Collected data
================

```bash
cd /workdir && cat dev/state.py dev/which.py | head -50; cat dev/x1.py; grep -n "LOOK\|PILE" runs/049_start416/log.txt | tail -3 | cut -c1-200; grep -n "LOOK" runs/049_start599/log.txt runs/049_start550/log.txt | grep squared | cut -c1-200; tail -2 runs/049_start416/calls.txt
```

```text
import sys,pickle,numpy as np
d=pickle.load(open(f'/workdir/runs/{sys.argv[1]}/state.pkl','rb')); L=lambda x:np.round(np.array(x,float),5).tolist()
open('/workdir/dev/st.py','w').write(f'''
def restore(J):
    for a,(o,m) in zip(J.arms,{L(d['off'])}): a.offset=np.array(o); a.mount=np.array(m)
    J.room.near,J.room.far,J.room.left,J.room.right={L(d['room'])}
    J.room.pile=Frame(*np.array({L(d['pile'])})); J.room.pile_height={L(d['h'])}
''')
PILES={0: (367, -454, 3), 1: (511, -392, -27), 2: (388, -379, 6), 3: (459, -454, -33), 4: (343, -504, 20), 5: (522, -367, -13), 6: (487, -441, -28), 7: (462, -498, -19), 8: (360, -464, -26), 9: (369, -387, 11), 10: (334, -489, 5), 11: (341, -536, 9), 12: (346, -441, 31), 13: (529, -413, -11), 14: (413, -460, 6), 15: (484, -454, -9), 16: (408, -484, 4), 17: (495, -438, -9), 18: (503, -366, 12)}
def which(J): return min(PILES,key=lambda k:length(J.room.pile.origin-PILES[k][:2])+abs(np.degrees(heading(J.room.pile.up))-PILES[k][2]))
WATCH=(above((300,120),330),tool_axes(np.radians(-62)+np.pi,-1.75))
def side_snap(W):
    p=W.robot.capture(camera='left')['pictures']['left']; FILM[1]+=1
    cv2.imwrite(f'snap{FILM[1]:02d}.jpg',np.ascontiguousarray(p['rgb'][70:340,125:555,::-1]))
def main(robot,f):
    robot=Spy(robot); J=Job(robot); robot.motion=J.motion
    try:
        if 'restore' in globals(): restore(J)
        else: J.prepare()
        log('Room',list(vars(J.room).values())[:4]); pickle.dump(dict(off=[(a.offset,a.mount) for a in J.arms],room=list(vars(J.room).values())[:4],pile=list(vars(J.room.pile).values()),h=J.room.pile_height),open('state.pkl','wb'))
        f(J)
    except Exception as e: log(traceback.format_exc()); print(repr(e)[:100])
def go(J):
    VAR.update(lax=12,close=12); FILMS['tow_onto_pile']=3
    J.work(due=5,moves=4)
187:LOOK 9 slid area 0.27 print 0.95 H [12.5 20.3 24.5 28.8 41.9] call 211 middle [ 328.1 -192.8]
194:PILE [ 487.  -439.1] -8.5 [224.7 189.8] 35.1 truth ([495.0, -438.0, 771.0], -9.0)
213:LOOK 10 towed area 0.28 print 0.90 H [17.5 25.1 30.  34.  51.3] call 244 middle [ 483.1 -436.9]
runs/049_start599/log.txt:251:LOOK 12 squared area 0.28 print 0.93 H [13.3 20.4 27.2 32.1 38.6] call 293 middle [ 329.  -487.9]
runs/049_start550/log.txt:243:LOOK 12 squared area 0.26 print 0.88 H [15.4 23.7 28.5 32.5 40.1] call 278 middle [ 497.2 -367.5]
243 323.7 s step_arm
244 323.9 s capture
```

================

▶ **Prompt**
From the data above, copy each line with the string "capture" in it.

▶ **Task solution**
    p=W.robot.capture(camera='left')['pictures']['left']; FILM[1]+=1
244 323.9 s capture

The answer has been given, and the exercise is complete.